Myra made some incoherent attempt to explain, yet not reveal the truth; but her eyes fell away guiltily from the other’s clear gaze. The stranger laid a hand on her arm. “In your mother’s name ” — she said solemnly.
It is usually some woman to whom the final great appeal is made. That is why the Catholic Church has instituted the worship of the Virgin. It has tried to reincarnate God in the form of a woman.
“Is she living ? ”
“Yes.”
“Go home to her and talk it over. I don’t understand, but I ’m sure you ’re making a mistake. Will you go ? ” she asked eagerly.
“Yes,” said Myra humbly.
There was an east-bound train ready to leave, and on the impulse Myra had taken it, without asking about its route. She had been carried out of her way, and as she had been obliged to change her course and wait for trains, it was after midnight when she reached Stanton. From there she had walked the four-mile distance home. The road led across the lonely plains, where the trembling of the shadows or the gossipy talk of the leaves had set her pulses throbbing. She ran when the rapid beating of her heart gave her breath to run, and came out of the plains pallid with fear, and so weary that when her feet stumbled and she fell at her father’s gate, she lay there a few minutes to rest, though the house was only a dozen steps away.

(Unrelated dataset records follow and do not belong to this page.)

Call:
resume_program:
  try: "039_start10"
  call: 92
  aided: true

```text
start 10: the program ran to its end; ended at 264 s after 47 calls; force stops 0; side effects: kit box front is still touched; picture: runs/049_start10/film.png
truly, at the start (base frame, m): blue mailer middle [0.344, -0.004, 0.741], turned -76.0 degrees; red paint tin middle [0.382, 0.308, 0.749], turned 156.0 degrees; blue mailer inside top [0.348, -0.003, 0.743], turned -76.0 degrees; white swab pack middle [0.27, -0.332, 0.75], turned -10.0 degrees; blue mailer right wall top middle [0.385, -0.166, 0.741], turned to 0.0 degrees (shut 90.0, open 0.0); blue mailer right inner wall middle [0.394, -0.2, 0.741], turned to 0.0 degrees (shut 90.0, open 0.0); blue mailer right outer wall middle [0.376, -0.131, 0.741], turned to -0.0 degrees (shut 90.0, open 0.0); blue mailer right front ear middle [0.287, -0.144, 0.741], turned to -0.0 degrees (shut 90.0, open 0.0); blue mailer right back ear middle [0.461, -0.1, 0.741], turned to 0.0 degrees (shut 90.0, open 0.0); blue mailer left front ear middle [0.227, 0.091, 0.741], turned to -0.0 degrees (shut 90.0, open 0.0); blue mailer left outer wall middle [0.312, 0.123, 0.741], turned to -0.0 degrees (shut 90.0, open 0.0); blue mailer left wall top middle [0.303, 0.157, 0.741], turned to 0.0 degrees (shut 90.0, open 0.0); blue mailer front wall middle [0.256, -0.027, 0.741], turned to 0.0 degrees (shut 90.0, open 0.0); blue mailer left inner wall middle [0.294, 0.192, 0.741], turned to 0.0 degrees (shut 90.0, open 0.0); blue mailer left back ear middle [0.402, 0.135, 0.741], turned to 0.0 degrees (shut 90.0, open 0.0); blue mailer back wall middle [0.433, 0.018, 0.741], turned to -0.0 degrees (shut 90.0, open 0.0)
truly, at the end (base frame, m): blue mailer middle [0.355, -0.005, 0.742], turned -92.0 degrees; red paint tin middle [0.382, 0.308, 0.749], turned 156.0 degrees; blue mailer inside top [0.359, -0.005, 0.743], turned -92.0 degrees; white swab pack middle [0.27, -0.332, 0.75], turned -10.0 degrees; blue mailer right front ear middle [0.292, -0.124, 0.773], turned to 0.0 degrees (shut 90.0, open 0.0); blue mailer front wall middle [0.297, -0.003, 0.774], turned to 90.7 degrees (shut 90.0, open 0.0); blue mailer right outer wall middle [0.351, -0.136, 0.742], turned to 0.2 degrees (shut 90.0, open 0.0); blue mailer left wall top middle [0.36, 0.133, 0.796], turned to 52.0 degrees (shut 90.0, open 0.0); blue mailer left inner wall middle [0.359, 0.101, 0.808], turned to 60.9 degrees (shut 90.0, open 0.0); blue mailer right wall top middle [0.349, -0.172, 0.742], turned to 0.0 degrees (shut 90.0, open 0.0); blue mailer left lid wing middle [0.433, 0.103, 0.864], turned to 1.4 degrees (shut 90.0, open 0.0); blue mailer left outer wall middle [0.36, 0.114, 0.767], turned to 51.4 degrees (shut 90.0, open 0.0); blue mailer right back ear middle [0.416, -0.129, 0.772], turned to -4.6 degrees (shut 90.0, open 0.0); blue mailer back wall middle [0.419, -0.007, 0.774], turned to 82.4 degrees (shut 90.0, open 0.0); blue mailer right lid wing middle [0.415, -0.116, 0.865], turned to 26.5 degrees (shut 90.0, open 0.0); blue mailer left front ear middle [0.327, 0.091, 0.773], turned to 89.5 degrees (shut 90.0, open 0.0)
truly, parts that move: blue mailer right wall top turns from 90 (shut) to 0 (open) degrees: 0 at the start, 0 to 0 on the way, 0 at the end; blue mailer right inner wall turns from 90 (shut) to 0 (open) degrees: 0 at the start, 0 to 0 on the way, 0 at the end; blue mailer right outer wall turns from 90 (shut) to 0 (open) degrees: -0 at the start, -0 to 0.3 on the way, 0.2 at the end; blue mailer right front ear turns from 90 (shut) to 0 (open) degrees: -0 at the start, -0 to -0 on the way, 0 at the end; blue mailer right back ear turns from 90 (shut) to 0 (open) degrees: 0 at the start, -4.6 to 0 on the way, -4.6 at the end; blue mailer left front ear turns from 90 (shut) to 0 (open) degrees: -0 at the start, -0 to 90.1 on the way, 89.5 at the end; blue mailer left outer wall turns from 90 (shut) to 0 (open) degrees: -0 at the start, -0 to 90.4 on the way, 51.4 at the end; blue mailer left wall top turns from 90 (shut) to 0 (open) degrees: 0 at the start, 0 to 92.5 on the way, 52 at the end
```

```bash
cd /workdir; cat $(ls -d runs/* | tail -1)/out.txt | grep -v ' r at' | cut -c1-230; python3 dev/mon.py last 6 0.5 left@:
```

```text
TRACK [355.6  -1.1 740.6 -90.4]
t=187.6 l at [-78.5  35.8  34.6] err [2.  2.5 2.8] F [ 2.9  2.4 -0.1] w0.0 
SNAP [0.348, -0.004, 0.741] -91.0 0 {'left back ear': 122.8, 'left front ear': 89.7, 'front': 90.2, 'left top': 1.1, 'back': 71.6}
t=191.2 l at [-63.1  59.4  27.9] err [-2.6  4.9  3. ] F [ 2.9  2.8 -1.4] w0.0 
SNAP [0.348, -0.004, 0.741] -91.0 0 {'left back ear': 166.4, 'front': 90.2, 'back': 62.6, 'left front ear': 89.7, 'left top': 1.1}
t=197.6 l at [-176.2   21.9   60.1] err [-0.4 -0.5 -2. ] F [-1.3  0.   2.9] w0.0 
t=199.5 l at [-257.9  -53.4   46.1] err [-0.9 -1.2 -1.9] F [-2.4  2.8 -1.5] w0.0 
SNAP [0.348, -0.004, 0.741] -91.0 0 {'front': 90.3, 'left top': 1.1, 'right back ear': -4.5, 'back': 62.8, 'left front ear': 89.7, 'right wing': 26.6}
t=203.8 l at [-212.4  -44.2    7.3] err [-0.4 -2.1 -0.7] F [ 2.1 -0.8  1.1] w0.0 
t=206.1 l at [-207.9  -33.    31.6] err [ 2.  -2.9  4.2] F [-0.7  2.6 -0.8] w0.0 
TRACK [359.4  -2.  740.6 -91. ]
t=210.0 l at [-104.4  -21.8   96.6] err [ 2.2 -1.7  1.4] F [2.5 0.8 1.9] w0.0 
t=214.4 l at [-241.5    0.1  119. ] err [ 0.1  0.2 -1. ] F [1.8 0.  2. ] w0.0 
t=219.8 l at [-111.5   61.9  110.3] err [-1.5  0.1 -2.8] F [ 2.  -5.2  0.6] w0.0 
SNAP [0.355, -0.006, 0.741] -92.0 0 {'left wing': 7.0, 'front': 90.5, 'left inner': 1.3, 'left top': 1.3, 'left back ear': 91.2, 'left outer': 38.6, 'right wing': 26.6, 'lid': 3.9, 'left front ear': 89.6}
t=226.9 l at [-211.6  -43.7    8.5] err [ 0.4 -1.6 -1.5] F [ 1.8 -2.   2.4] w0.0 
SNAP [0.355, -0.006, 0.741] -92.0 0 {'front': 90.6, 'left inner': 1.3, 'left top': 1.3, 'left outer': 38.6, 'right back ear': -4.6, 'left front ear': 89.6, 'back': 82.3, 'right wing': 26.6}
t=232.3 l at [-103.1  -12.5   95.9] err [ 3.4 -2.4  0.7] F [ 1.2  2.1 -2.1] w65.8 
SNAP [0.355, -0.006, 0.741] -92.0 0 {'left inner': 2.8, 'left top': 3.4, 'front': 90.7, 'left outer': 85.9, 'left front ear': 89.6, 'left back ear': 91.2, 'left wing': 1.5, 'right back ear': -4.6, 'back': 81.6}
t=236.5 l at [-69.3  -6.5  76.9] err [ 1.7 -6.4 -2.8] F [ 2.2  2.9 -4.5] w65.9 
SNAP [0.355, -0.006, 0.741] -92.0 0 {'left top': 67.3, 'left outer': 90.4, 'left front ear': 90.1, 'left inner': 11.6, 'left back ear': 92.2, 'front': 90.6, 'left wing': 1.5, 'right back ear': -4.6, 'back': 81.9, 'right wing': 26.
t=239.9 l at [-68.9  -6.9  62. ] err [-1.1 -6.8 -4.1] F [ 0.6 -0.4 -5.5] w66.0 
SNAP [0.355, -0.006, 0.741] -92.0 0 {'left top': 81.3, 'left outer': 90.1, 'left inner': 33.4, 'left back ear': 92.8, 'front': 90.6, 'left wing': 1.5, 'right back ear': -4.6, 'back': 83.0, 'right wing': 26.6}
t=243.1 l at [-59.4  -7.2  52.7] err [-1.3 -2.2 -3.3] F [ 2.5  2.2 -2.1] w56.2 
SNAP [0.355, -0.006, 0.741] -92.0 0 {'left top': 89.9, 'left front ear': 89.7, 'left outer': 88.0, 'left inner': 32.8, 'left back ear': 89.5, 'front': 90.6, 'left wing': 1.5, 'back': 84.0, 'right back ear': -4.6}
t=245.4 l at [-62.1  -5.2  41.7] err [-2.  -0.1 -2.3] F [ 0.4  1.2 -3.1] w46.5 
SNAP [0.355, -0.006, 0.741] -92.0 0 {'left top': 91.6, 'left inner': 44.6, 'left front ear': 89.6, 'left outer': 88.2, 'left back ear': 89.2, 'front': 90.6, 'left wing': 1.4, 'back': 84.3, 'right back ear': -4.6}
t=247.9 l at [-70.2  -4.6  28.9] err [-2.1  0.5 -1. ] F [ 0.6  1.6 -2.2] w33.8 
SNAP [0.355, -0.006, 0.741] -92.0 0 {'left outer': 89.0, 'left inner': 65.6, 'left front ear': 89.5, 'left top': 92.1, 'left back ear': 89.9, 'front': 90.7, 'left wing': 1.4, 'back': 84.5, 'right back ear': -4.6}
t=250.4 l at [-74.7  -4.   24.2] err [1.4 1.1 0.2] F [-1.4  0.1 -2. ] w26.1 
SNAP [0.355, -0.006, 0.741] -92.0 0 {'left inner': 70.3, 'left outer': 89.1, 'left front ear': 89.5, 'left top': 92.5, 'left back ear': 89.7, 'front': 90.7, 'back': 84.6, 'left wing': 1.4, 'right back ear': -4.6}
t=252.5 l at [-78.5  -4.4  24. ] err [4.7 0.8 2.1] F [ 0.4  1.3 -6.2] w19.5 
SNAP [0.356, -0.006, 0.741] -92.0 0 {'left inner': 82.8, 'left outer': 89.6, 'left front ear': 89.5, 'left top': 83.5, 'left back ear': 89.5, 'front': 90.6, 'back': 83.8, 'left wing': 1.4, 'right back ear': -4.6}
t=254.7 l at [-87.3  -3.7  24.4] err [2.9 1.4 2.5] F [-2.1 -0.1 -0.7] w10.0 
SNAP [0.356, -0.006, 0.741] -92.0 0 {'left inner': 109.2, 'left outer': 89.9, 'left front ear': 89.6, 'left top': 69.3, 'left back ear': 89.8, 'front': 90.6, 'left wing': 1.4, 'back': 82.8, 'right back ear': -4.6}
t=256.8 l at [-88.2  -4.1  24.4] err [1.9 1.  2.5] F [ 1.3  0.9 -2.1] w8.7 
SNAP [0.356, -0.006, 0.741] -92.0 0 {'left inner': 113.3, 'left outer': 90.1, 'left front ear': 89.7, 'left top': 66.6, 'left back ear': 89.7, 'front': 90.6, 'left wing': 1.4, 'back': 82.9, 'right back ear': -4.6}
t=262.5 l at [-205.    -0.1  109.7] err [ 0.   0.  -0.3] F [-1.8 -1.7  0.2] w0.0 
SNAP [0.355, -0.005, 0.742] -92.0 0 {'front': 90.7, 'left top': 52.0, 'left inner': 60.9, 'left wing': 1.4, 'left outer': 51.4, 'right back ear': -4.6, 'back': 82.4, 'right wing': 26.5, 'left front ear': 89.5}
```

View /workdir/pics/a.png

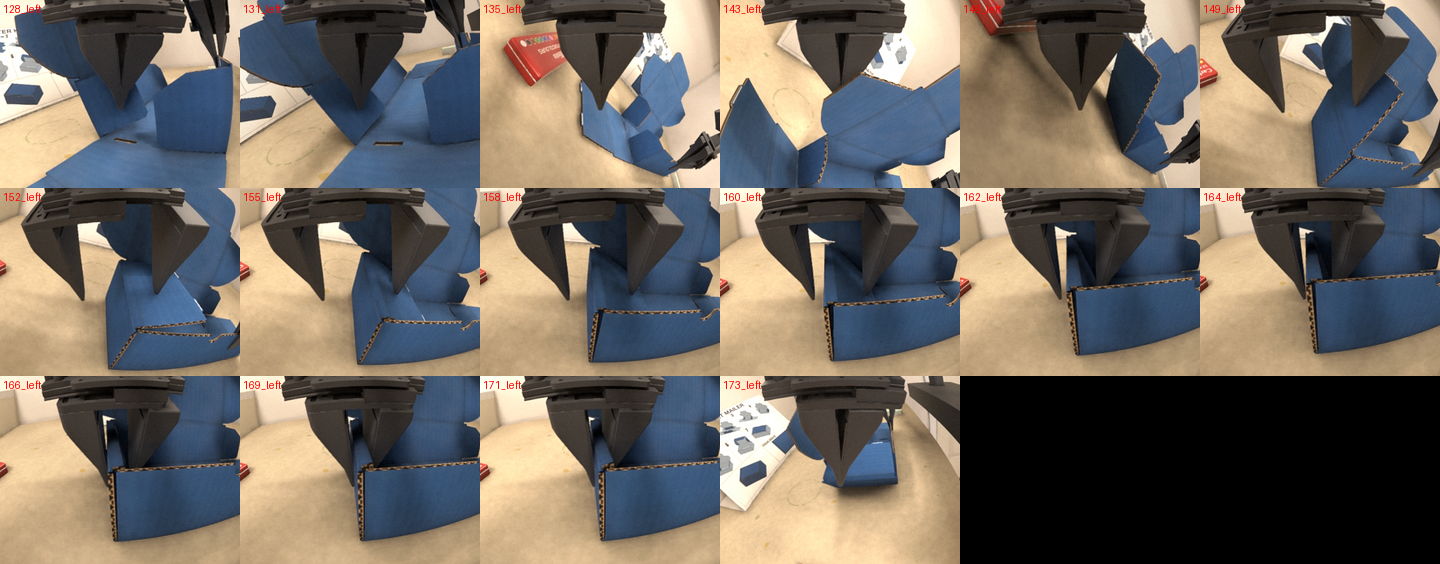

The house was dark; but her people rarely took the trouble to lock doors, and she had no difficulty in entering. In passing through the kitchen she had awakened her mother, it seemed.
“Is that you, Myra?” asked Mrs. Axtell.
“Yes,” faltered Myra.
“You did n’t stay with Glory, then.”
“No.”
“You did n’t let the cat in, did you ? ”
“No.”
“All right.”
Myra had crept upstairs to her own chamber without further challenge. She had not slept, tired as she was, but, sitting by the window, had watched the slow progress of the stars. There, beyond, somewhere on the limits of the night, she had caught a glimpse of a girl walking blindly amid dense clouds that hid a treacherous way. Some chance breeze had blown the clouds aside for an instant, and the girl had seen the black abyss close to her feet. She had drawn back in terror; and at that moment — perhaps the sudden sense of her own peril had quickened her imagination and with it the sympathy that always follows hard upon — there had come to her the cry of another woman, who complained that the love she had won had been stolen, and the same hand that had robbed her of love would take her honor and her home.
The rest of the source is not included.